Josie. Portra.

Josie (2017). Canon EOS-1v. Portra 400. Self-processed.

I don’t shoot a lot of color film, but I put a roll of Portra through the 1v today and processed it in the JOBO using six-month old C-41 chemicals. Seemed to work well enough.

S3 and friends are handy but I prefer a bunch of folders on my VPS with Apache/nginx and some Let’s Encrypt certs out front.

I wonder what my social media stream would look like if I followed more people actually doing stuff rather than just talking about it. Also, what if I actually started doing more stuff?

I’ve added cross-posting from my feed directly to Twitter via If it works, you’ll see this.

Toying with the idea of integrating “micro” posts into my main blog.
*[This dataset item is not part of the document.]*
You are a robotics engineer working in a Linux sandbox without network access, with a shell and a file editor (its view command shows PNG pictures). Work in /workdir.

Micro-services are the future - CircleCI

Paul Biggar:

“So I just need to split my simple CRUD app into 12 microservices, each with their own APIs which call each others’ APIs but handle failure resiliently, put them into Docker containers, launch a fleet of 8 machines which are Docker hosts running CoreOS, ‘orchestrate’ them using a small Kubernetes cluster running etcd, figure out the ‘open questions’ of networking and storage, and then I continuously deliver multiple redundant copies of each microservice to my fleet. Is that it?”

I’m fascinated by the shift to micro services, but I’m wary of it turning into something like Paul’s cheeky description.

Maciej makes a terrific suggestion about Flickr

In an interview on The Verge about his recent Delicious acquisition, Maciej Cegłowski says:

If you could have Flickr back the way it used to be and run competently, everybody would be on there right now. I think it would be wonderful if the old Flickr crew could get the site back and run it the way they wanted to.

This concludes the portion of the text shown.